Cities are different things to different people, but only Berlin is one thing to all people: The Wall. Until The Wall came down in 1989, Berlin was a microcosm of the post-1945 world. It was where democracy went head-to-head with the Soviet communist dictatorship on either side of 165 kilometres of concrete, watchtowers, bunkers, dog runs, ditches, barbed wire, tank traps, armed guards and death.
When, on the night of August 13, 1961, the East German authorities began to construct what was both an insult to humanity and an admission of defeat, the world was stunned.

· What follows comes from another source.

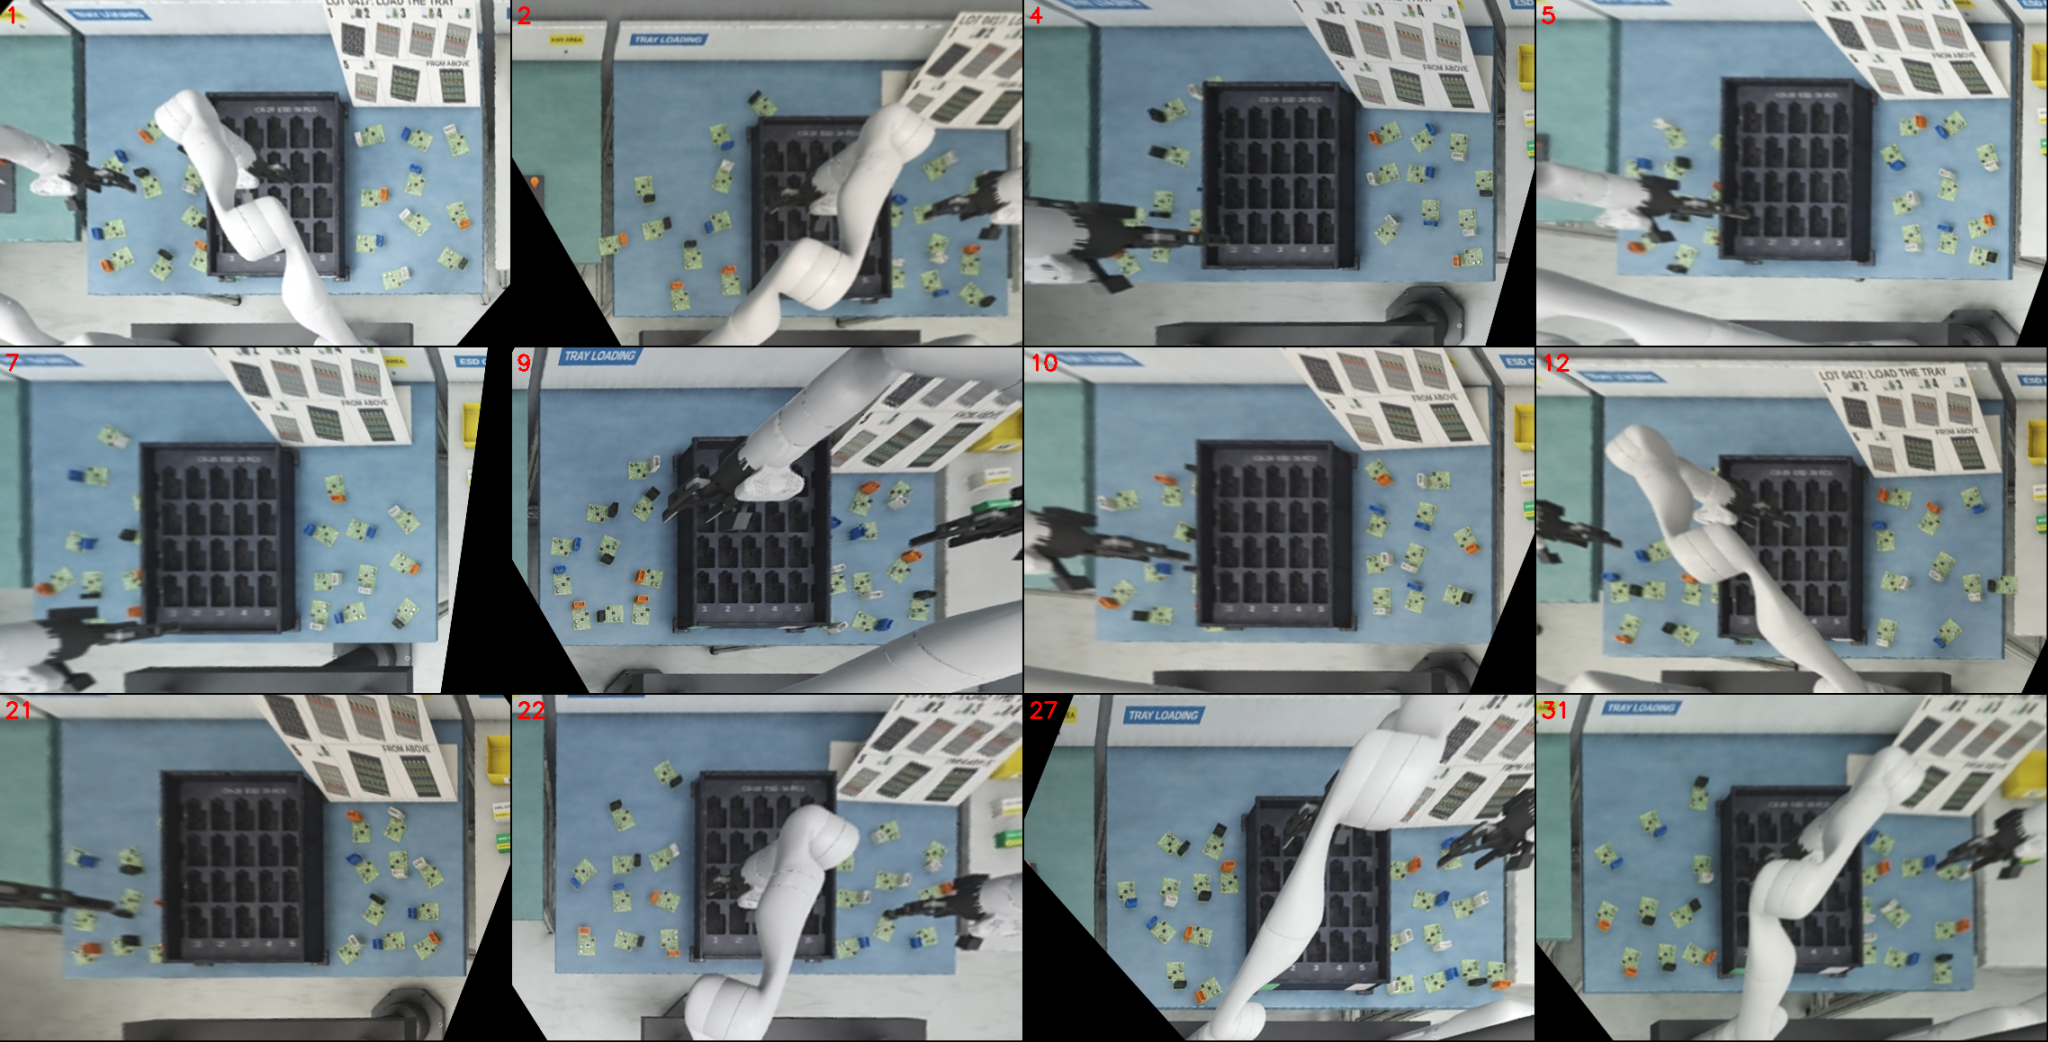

It's hardly surprising that such a simple symbol of the struggle between good and evil became a late 20th century icon. John F. Kennedy, in July, 1961, called it "the endangered frontier of freedom". A powerful but simple idea for a world that was only just recovering from a devastating global war fought for the same concepts. On the western side, the wall of shame was decorated with political grafitti. Artists, horrified by what it represented, registered that horror on the very canvas that appalled them.
There were actually two walls, with 30 metres of open ground between them. Within this grim death zone everything was bulldozed away; buildings were razed and everything that could provide cover for would-be escapees was removed. The inner, eastern side of the final barrier before the safety of the west was painted white so that escapees were better silhouetted and therefore easier to shoot. Chris Gueffroy was the last person to die attempting to escape to freedom. He was shot by border guards in no man's land between the walls on February 6, 1989. Just ten years ago a human being, murdered trying to escape over a four-metre high, 165-kilometre-long Wall that no longer exists in any substantial sense.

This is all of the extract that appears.